As a second-time mom, I was prepared (as much as one can be) for the sleepless nights and back-to-back-to-back nursing sessions that come along with having a newborn. When my son reached 11 months old and those nights weren't getting any less sleepless, though, I knew something had to give.
He was still waking me up at least three or four times every night to nurse. After confirming with his pediatrician that he was getting more than enough breast milk and solid food during the day, my husband and I decided it was time for a healthy dose of sleep training.
Every book, website, video, and Facebook group will tell you to do something differently — and they all claim to be the best.
Deep down, I had known for months that we needed to give sleep training a try. My hesitance to take on the task had been due not only to sleep deprivation, but also because of the sheer volume of sleep training methods out there. Every book, website, video, and Facebook group will tell you to do something differently — and they all claim to be the best. In my state of perpetual exhaustion, it felt like more than my brain could handle.
Eventually, I worked up the courage to check out a few books from the library. My favorites were The Sleep Lady's Good Night Sleep Tight and The Happiest Baby Guide to Great Sleep by Dr. Harvey Karp. I thought I would want to follow a specific plan to the letter, but no one approach felt like the perfect fit for us. My husband discussed what we liked and didn't like about each method, and came up with our own plan.

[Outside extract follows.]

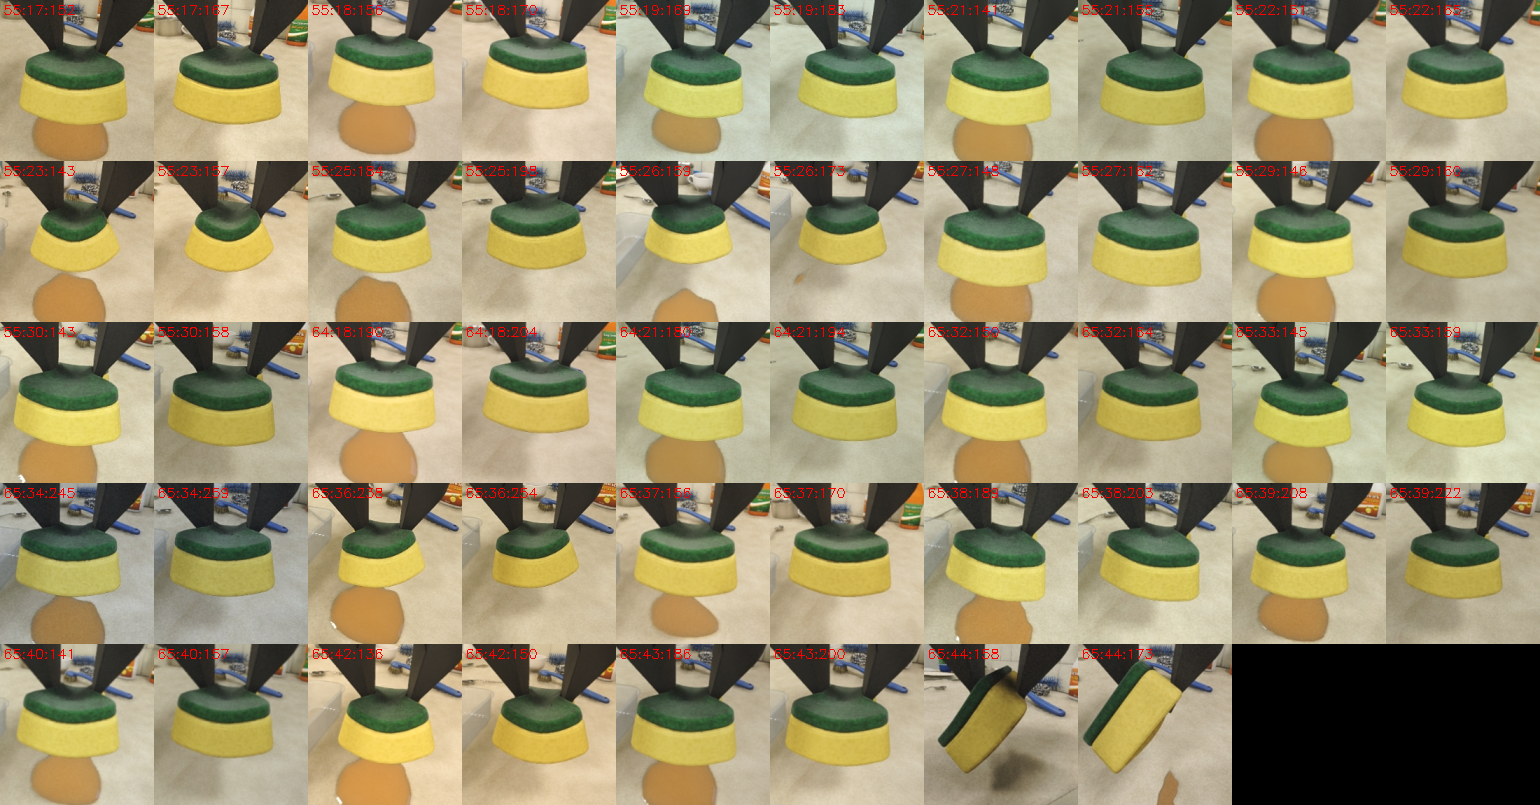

Our method involved the following:
- Instead of nursing to sleep, nurse and then give him a bath so I can lie him down drowsy but awake
- Leave the room, but check on him in increasing five-minute intervals (five, then 10, then 15, etc.) until he falls asleep
- Only comfort him or hold him long enough for him to calm down and then lie him back in bed
- Remove "sleep crutches" like pacifiers or rubbing his back until he falls asleep
- Let my husband handle some of the overnight wake-ups so he isn't always expecting milk
We chose a Tuesday evening to start the process. I expected to spend most of the night lying in bed listening to our son cry, but it went surprisingly well. I nursed him and then gave him a bath and let my husband put him to bed. He was (not surprisingly) still crying after five minutes, so my husband went in to comfort him. He let another 10 minutes pass before going in again. Before we hit the 15-minute mark, he was asleep. I was seriously shocked. He only woke up twice overnight and we were able to get him back to sleep without nursing him.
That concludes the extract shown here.